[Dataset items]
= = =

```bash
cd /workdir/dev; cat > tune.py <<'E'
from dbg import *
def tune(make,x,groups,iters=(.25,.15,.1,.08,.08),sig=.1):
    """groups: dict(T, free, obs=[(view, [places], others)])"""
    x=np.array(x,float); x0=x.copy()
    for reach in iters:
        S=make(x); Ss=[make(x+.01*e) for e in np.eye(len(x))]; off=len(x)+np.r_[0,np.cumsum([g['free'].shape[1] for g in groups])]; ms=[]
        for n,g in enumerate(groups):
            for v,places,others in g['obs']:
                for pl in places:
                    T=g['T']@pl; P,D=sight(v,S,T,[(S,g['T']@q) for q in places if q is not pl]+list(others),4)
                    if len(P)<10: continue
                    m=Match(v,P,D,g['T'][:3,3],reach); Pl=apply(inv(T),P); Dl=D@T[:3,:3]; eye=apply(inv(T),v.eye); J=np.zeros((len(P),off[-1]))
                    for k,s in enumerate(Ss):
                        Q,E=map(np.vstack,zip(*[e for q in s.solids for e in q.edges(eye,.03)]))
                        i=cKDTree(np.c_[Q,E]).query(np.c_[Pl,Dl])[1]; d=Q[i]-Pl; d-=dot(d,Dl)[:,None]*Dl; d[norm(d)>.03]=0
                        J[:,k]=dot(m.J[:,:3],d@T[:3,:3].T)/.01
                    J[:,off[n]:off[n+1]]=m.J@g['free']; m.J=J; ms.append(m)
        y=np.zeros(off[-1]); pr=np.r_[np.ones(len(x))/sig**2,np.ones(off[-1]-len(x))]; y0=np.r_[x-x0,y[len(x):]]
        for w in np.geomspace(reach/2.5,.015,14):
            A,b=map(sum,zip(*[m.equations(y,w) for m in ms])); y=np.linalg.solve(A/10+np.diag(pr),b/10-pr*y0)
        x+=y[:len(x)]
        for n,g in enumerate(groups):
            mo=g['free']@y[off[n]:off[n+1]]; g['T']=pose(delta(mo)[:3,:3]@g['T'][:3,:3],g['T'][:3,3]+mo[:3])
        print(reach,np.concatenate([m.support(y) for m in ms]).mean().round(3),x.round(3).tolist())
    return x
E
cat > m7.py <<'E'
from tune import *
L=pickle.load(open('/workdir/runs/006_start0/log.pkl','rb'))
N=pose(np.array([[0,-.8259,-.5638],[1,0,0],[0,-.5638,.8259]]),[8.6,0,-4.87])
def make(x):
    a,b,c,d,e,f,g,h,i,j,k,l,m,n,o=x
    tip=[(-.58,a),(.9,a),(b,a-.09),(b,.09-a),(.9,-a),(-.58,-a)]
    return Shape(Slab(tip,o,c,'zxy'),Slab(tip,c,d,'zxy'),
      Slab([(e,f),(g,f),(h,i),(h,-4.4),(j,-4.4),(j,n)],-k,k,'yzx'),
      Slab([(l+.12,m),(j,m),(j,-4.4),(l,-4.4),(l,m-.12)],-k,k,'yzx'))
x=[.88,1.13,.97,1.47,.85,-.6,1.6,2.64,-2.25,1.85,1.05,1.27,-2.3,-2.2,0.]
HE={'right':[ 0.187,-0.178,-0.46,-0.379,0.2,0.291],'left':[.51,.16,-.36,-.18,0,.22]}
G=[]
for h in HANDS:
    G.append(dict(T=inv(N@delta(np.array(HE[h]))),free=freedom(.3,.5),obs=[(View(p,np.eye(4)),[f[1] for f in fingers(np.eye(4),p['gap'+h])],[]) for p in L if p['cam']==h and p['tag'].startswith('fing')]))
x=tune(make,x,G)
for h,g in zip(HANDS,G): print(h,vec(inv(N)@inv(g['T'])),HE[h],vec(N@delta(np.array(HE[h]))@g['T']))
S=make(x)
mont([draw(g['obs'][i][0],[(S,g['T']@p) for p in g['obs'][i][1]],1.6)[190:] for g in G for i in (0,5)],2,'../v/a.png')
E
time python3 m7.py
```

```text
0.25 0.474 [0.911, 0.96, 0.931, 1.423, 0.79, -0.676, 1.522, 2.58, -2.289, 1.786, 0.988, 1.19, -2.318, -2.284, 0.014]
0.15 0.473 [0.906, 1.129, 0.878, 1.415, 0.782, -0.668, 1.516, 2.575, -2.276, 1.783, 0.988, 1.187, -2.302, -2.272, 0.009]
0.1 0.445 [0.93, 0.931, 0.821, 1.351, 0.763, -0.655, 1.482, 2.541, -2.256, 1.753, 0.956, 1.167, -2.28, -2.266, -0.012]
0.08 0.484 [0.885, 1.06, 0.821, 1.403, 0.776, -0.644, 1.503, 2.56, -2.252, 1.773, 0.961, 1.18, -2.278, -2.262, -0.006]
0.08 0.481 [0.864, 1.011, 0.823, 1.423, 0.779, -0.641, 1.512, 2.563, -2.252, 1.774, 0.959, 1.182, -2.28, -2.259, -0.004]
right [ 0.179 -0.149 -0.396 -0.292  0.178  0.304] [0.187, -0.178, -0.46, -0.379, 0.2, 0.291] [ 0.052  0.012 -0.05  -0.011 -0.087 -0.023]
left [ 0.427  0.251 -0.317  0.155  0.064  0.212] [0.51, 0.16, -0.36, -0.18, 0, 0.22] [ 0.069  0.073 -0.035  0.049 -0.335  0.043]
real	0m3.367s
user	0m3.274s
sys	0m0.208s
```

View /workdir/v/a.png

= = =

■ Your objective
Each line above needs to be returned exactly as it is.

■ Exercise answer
```bash
cd /workdir/dev; cat > tune.py <<'E'
from dbg import *
def tune(make,x,groups,iters=(.25,.15,.1,.08,.08),sig=.1):
    """groups: dict(T, free, obs=[(view, [places], others)])"""
    x=np.array(x,float); x0=x.copy()
    for reach in iters:
        S=make(x); Ss=[make(x+.01*e) for e in np.eye(len(x))]; off=len(x)+np.r_[0,np.cumsum([g['free'].shape[1] for g in groups])]; ms=[]
        for n,g in enumerate(groups):
            for v,places,others in g['obs']:
                for pl in places:
                    T=g['T']@pl; P,D=sight(v,S,T,[(S,g['T']@q) for q in places if q is not pl]+list(others),4)
                    if len(P)<10: continue
                    m=Match(v,P,D,g['T'][:3,3],reach); Pl=apply(inv(T),P); Dl=D@T[:3,:3]; eye=apply(inv(T),v.eye); J=np.zeros((len(P),off[-1]))
                    for k,s in enumerate(Ss):
                        Q,E=map(np.vstack,zip(*[e for q in s.solids for e in q.edges(eye,.03)]))
                        i=cKDTree(np.c_[Q,E]).query(np.c_[Pl,Dl])[1]; d=Q[i]-Pl; d-=dot(d,Dl)[:,None]*Dl; d[norm(d)>.03]=0
                        J[:,k]=dot(m.J[:,:3],d@T[:3,:3].T)/.01
                    J[:,off[n]:off[n+1]]=m.J@g['free']; m.J=J; ms.append(m)
        y=np.zeros(off[-1]); pr=np.r_[np.ones(len(x))/sig**2,np.ones(off[-1]-len(x))]; y0=np.r_[x-x0,y[len(x):]]
        for w in np.geomspace(reach/2.5,.015,14):
            A,b=map(sum,zip(*[m.equations(y,w) for m in ms])); y=np.linalg.solve(A/10+np.diag(pr),b/10-pr*y0)
        x+=y[:len(x)]
        for n,g in enumerate(groups):
            mo=g['free']@y[off[n]:off[n+1]]; g['T']=pose(delta(mo)[:3,:3]@g['T'][:3,:3],g['T'][:3,3]+mo[:3])
        print(reach,np.concatenate([m.support(y) for m in ms]).mean().round(3),x.round(3).tolist())
    return x
E
cat > m7.py <<'E'
from tune import *
L=pickle.load(open('/workdir/runs/006_start0/log.pkl','rb'))
N=pose(np.array([[0,-.8259,-.5638],[1,0,0],[0,-.5638,.8259]]),[8.6,0,-4.87])
def make(x):
    a,b,c,d,e,f,g,h,i,j,k,l,m,n,o=x
    tip=[(-.58,a),(.9,a),(b,a-.09),(b,.09-a),(.9,-a),(-.58,-a)]
    return Shape(Slab(tip,o,c,'zxy'),Slab(tip,c,d,'zxy'),
      Slab([(e,f),(g,f),(h,i),(h,-4.4),(j,-4.4),(j,n)],-k,k,'yzx'),
      Slab([(l+.12,m),(j,m),(j,-4.4),(l,-4.4),(l,m-.12)],-k,k,'yzx'))
x=[.88,1.13,.97,1.47,.85,-.6,1.6,2.64,-2.25,1.85,1.05,1.27,-2.3,-2.2,0.]
HE={'right':[ 0.187,-0.178,-0.46,-0.379,0.2,0.291],'left':[.51,.16,-.36,-.18,0,.22]}
G=[]
for h in HANDS:
    G.append(dict(T=inv(N@delta(np.array(HE[h]))),free=freedom(.3,.5),obs=[(View(p,np.eye(4)),[f[1] for f in fingers(np.eye(4),p['gap'+h])],[]) for p in L if p['cam']==h and p['tag'].startswith('fing')]))
x=tune(make,x,G)
for h,g in zip(HANDS,G): print(h,vec(inv(N)@inv(g['T'])),HE[h],vec(N@delta(np.array(HE[h]))@g['T']))
S=make(x)
mont([draw(g['obs'][i][0],[(S,g['T']@p) for p in g['obs'][i][1]],1.6)[190:] for g in G for i in (0,5)],2,'../v/a.png')
E
time python3 m7.py
```

```text
0.25 0.474 [0.911, 0.96, 0.931, 1.423, 0.79, -0.676, 1.522, 2.58, -2.289, 1.786, 0.988, 1.19, -2.318, -2.284, 0.014]
0.15 0.473 [0.906, 1.129, 0.878, 1.415, 0.782, -0.668, 1.516, 2.575, -2.276, 1.783, 0.988, 1.187, -2.302, -2.272, 0.009]
0.1 0.445 [0.93, 0.931, 0.821, 1.351, 0.763, -0.655, 1.482, 2.541, -2.256, 1.753, 0.956, 1.167, -2.28, -2.266, -0.012]
0.08 0.484 [0.885, 1.06, 0.821, 1.403, 0.776, -0.644, 1.503, 2.56, -2.252, 1.773, 0.961, 1.18, -2.278, -2.262, -0.006]
0.08 0.481 [0.864, 1.011, 0.823, 1.423, 0.779, -0.641, 1.512, 2.563, -2.252, 1.774, 0.959, 1.182, -2.28, -2.259, -0.004]
right [ 0.179 -0.149 -0.396 -0.292  0.178  0.304] [0.187, -0.178, -0.46, -0.379, 0.2, 0.291] [ 0.052  0.012 -0.05  -0.011 -0.087 -0.023]
left [ 0.427  0.251 -0.317  0.155  0.064  0.212] [0.51, 0.16, -0.36, -0.18, 0, 0.22] [ 0.069  0.073 -0.035  0.049 -0.335  0.043]
real	0m3.367s
user	0m3.274s
sys	0m0.208s
```

View /workdir/v/a.png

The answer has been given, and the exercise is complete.